My life, I now realized, was no longer my own in the thoughtless, intimate way it had ever been, even in the days when I lived with the woman I loved as my wife. Now I was living for other people—the most important of them Arthur, but the others claiming my attention and my concern nonetheless. My priorities were theirs; my cares were theirs; and my duties revolved entirely around them. I told myself, as soon as the thought occurred to me, that duties always revolved around others, but the difference was clear and stark in my understanding: the duties I had known before leaving Camulod were structured, military and exact; they were definable and thus predictable; and they entailed a reciprocity in their execution—rewards, in the form of recognition, a sharing of responsibility, and an occasional relief from that responsibility in return for performance. That was no longer true. Nowadays, the responsibility was unrelenting.

Knowing I was being self-indulgent and self-pitying, I stepped resolutely into the bedchamber and reached down to grasp the blanket on my bed, just as someone knocked on the outer door of my quarters.

"Enter, the door is unlocked," I shouted, and then, curious to see who had come calling, I leaned back on my heel, craning my neck. When the door swung open, I was amazed to see Shelagh thrust her head through the opening and call to me.

"Cay? May I come in?"

"Shelagh! Of course you may come in. Since when must you await my bidding?"

The surge of pleasure I felt at the sight of her and the sound of her voice drove every thought of dissatisfaction from my mind, but yet I made no move to go into the outer room. The opportunity to benefit from the fact that I could see her while remaining out of her sight loomed too large for me to ignore, so I remained where I was, watching her through the open door of my darkened bedchamber. She leaned further into the room, keeping her hand on the door handle and looking about her, searching for me, and then, just as her eyes fastened on the doorway beyond which I stood in shadow, I saw that she had someone with her, standing close behind her on the threshold.

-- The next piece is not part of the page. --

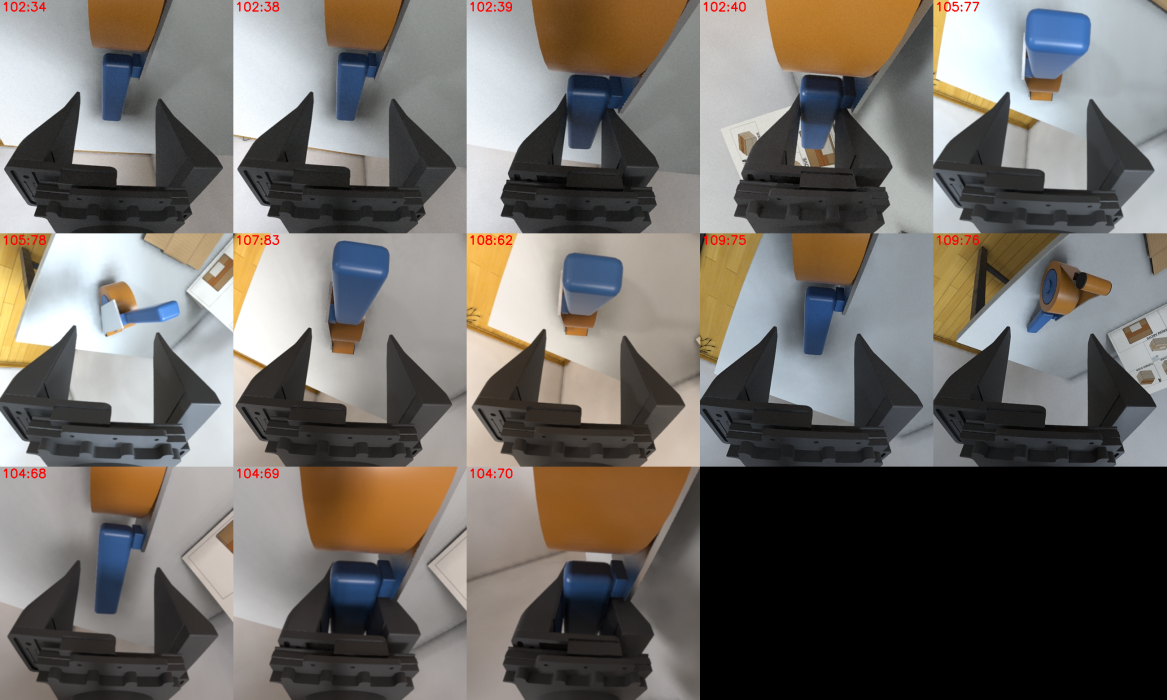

I strode out towards her, smiling a welcome, just as she entered, beckoning whoever was behind her to follow. The sight of the newcomer quickly slowed me to a halt, halfway across the intervening space. It was the young woman who had smiled at me the evening of the feast, the one called Tressa, whose high, full breasts and laughing eyes had disturbed me so greatly. Now I found myself confronted by those eyes again, staring at me, wide and alert, as though slightly startled, and I was immediately aware that her breasts were, indeed, high and full and impossible to ignore, causing the clothing that should have concealed them to enhance the sweep of their upper surface instead, and then drape vertically from their points. Shelagh saw none of this exchange of looks, and I was fleetingly aware of feeling grateful for her preoccupation with whatever she was looking at or searching for. She took one last, sweeping look around the room and then straightened, facing me.

"It's dark in here, and even dustier than usual. Merlyn, this is—"

"Tressa. I remember her from Ravenglass. Welcome, Tressa."

The young woman dimpled and flushed with pleasure, buckling one knee and shyly whispering, "Mester Cahy." I turned to face Shelagh squarely, feeling ridiculously aware of the other woman and strangely guilty for that very awareness, as though, in taking notice of her, I had sinned through disloyalty to Shelagh.